CL: It would be interesting. It would be because, just thinking out loud you look at an athlete like Conor McGregor, who has to do what he does in an instant in combat fighting. There is a lot of rotational power in that. I do not doubt in my mind, the better mover you are, the more adaptable you will be in your swing. Swinging and hitting are not black and white at all. It is almost entirely gray. So your ability to adapt will largely help if you can hit an 89 MPH slider down and away. Can you move and adjust to get the ball in the air on the two-seam down and away? Can you side bend and move your body in a way to make contact, and do damage with it? I don’t think there is any doubt you would get better players because you would get better movers who are more adaptable. That does not mean that you are able to get power and get force from the ground because you have those attributes. The better mover you are and the better joint mobility you have, you are just going to be able to play sports, any sports. It is all about adaptation and how well you do those things. You have to produce power, we talked about exit velocity, but on top of exit velocity, one of the things I battle with on a lot of days is: we have built a better engine to go a 100 MPH, how do we create real-time adaptability. To do anything at any time with any pitch, in any location against anybody. Starting from a moving foundation, not even swinging a bat, beginning from a movement foundation.

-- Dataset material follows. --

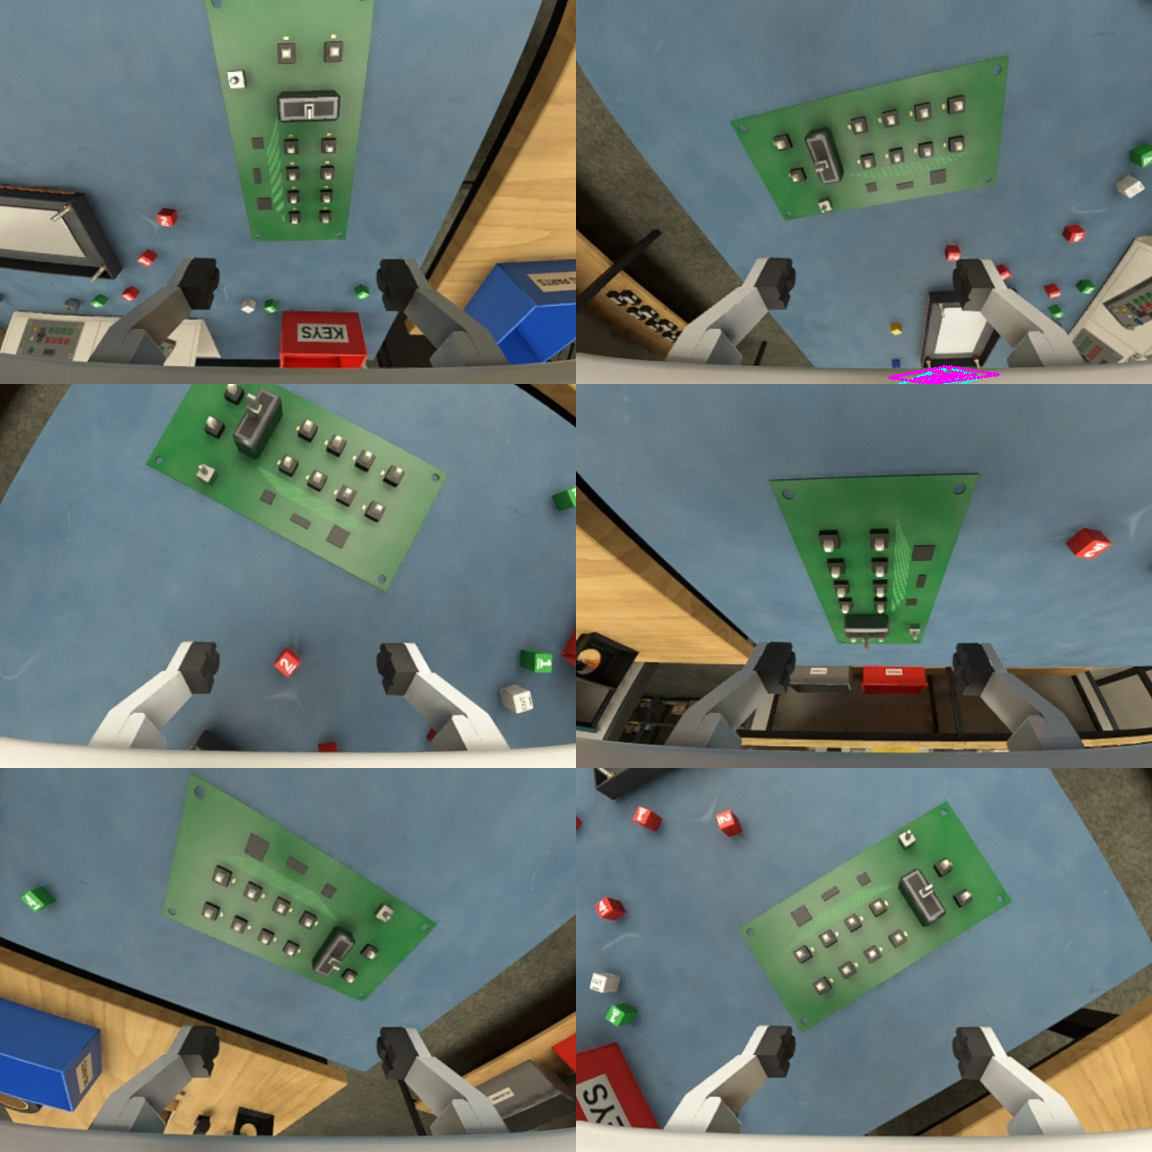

MD: The way that Ido and his followers attack injuries head-on you mentioned above. What do you think the baseball world can learn from his approach to dealing with injuries?
CL: I think that we treat baseball players like they are made of glass, and Kyle (Boddy) has said this a lot, baseball players are not made of glass. Baseball players should lift heavy weights. Your ability to produce force and lift heavy weights off the ground and your ability to grip and hold those things are essential. With that being said, we miss time for ankle sprains, and simple stuff, and if you attack that stuff head on you would reduce your injury time to a couple of days, not a couple of weeks. I think we treat not just baseball players, but athletes, in general, like they are made of glass. A guy stubs his big toe now all of a sudden he has to sit for two weeks because of medical liability or whatever. I am not talking about brain stuff, but forearm strains, and calf strains, and quad and hand strains. Injuries like that I think an approach like Ido’s would undoubtedly be beneficial. I played a professional schedule; there are aches, pains, dings every day that every day you get up and think I wish there were a way I could just attack this problem. To where it is maybe not cured, but able to deal with better. Baseball would be more pleasant for an individual player if we could do this. You are going to get bumps and bruises and get hit by the ball which is not fun at all but instead of missing two weeks for getting hit in the quad. Attacking that injury with movement principles would undoubtedly be beneficial. I think there is a significant difference in injuries like UCL, ACL, Achilles tendon, and those things versus a minor strain.